ATI RN
ATI Mental Health Practice B
1. Which of the following are symptoms of a panic attack? Select one that does not apply.
- A. Chest pain
- B. Normal breathing
- C. Dizziness
- D. Hot flashes
Correct answer: B
Rationale: Symptoms of a panic attack can include chest pain, shortness of breath, dizziness, and hot flashes. Normal breathing is not a symptom of a panic attack; instead, individuals experiencing a panic attack may often exhibit rapid or shallow breathing patterns. Therefore, the correct answer is B. Choices A, C, and D are typical symptoms associated with panic attacks, making them incorrect answers.
2. A patient with generalized anxiety disorder (GAD) is prescribed buspirone. The nurse understands that buspirone is different from benzodiazepines because it:
- A. Has a high potential for abuse.
- B. Works immediately to relieve anxiety.
- C. Does not cause sedation.
- D. Is used for short-term treatment only.
Correct answer: C
Rationale: Buspirone is different from benzodiazepines because it does not cause sedation. Unlike benzodiazepines, buspirone has a lower potential for abuse and does not cause the sedative effects commonly seen with benzodiazepines. While benzodiazepines may work immediately to relieve anxiety, buspirone may take longer to show its therapeutic effects. Additionally, buspirone is not limited to short-term treatment only, making it a preferred choice in patients where sedation is a concern or in those with a history of substance abuse.

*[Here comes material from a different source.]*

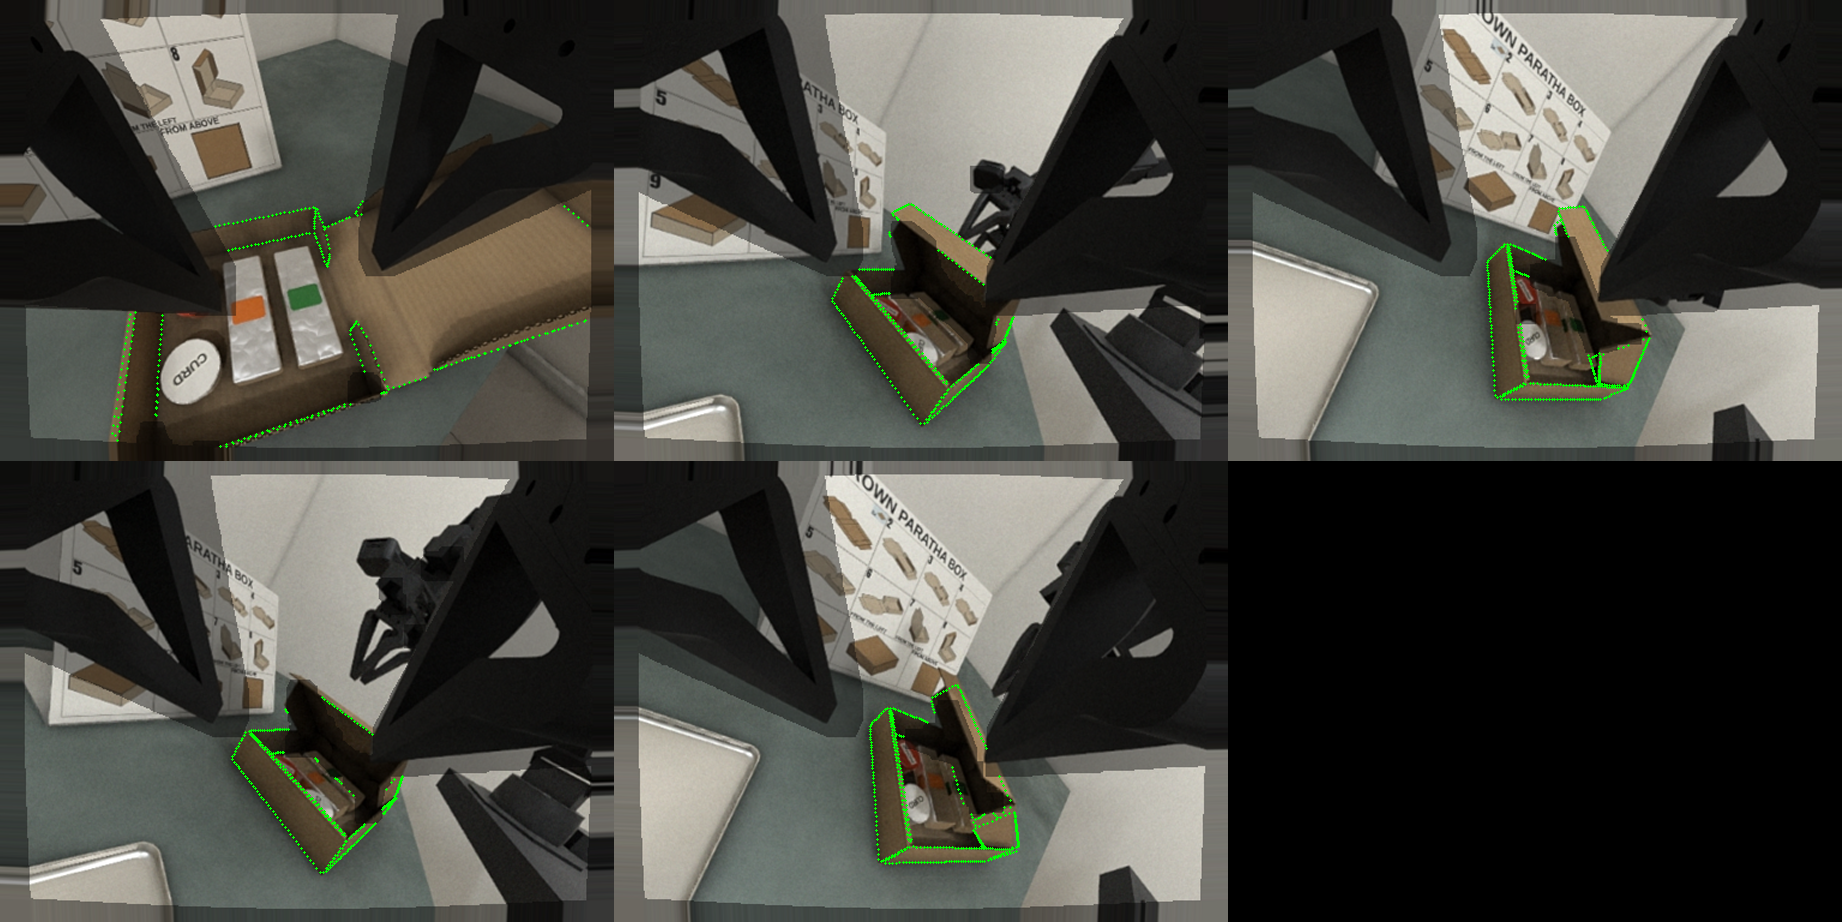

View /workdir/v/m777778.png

3. Before discharge from the chemical dependency unit, clients are introduced to different community resources. Which of the following resources would be best for a teenage client, who has been abusing over-the-counter sedatives and is ready for discharge in two days?
- A. Detoxification center
- B. Home care
- C. Assertive community team
- D. Twelve-step recovery group
Correct answer: A: Detoxification center
Rationale: For a teenage client who has been abusing over-the-counter sedatives and is ready for discharge in two days, the best resource would be a detoxification center. This specialized facility can provide the necessary medical and psychological support to safely manage the withdrawal symptoms associated with substance abuse. It is crucial to ensure a safe and supervised detox process for the client's well-being and successful recovery.
4. A client with schizophrenia is prescribed an antipsychotic medication. Which of the following side effects should the nurse monitor for? Select one that does not apply.
- A. Tardive dyskinesia
- B. Neuroleptic malignant syndrome
- C. Mindfulness meditation
- D. Hyperglycemia
Correct answer: C
Rationale: The correct answer is C, 'Mindfulness meditation.' Side effects of antipsychotic medications include tardive dyskinesia, neuroleptic malignant syndrome, orthostatic hypotension, and hyperglycemia. Mindfulness meditation is not a side effect of antipsychotic medications. Choices A, B, and D are all potential side effects of antipsychotic medications. Tardive dyskinesia is a movement disorder characterized by repetitive, involuntary movements. Neuroleptic malignant syndrome is a rare but life-threatening reaction to antipsychotic medication. Hyperglycemia can occur as a side effect of some antipsychotic medications, particularly the second-generation ones.
5. A client is experiencing a moderate level of anxiety. Which is an example of an appropriate nursing intervention?
- A. Allow the client to pace in a safe environment.
- B. Encourage the client to discuss feelings.
- C. Help the client identify the cause of anxiety.
- D. Provide a distraction for the client.
Correct answer: A
Rationale: Allowing the client to pace in a safe environment is an appropriate nursing intervention for managing moderate anxiety levels. Allowing pacing provides the client with a physical outlet for their anxiety and can help them release nervous energy without increasing distress. It promotes movement and can aid in reducing feelings of restlessness or agitation. Encouraging the client to discuss feelings (Choice B) is more suitable for addressing emotional aspects of anxiety rather than providing an immediate physical outlet. Helping the client identify the cause of anxiety (Choice C) may be more appropriate for long-term management but may not address the immediate need for physical release. Providing a distraction (Choice D) may not directly address the physical needs associated with moderate anxiety levels.